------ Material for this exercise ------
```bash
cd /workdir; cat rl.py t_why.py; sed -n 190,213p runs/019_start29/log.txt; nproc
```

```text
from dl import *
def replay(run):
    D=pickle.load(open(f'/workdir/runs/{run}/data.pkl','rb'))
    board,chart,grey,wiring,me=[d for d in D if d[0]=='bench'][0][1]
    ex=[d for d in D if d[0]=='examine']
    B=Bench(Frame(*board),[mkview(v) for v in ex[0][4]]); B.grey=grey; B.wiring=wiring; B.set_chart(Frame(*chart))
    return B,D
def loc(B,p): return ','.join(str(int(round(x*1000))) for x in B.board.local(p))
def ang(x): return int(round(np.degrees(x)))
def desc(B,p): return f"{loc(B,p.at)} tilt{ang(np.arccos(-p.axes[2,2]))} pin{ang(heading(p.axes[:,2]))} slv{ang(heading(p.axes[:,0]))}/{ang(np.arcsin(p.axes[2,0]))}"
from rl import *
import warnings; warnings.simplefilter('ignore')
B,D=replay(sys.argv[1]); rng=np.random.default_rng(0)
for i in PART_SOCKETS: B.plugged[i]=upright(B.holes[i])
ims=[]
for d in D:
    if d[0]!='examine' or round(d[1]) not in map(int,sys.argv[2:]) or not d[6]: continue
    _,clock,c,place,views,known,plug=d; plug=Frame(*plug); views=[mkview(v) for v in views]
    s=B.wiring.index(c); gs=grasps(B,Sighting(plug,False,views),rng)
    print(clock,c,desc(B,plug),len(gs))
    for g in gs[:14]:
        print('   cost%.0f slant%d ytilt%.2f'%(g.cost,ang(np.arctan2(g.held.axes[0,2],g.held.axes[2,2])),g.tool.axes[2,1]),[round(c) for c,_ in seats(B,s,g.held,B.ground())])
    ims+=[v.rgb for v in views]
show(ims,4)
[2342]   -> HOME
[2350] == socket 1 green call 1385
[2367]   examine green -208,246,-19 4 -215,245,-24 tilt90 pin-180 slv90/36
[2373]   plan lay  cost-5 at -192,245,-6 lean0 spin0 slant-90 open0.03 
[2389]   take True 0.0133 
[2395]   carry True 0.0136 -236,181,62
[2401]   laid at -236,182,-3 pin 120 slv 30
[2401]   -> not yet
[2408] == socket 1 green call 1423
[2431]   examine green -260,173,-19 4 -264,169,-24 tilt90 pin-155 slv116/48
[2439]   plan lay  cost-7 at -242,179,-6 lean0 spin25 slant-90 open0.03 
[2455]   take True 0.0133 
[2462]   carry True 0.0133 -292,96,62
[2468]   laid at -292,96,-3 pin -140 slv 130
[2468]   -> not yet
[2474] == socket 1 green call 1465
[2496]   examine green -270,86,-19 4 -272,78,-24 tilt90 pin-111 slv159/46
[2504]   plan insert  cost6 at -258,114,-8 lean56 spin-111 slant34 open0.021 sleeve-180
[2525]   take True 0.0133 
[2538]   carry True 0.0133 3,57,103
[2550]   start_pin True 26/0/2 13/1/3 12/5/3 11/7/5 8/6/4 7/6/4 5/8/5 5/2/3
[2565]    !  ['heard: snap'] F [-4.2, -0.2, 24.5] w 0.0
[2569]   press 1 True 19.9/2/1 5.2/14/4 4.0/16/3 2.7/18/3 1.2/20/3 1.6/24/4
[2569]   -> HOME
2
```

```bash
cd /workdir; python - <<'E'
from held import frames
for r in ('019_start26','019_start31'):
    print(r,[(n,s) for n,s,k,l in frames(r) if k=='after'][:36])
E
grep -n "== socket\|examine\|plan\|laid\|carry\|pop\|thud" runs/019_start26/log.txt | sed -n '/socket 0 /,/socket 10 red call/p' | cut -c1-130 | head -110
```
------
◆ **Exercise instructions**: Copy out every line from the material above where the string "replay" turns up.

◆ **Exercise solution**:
def replay(run):
B,D=replay(sys.argv[1]); rng=np.random.default_rng(0)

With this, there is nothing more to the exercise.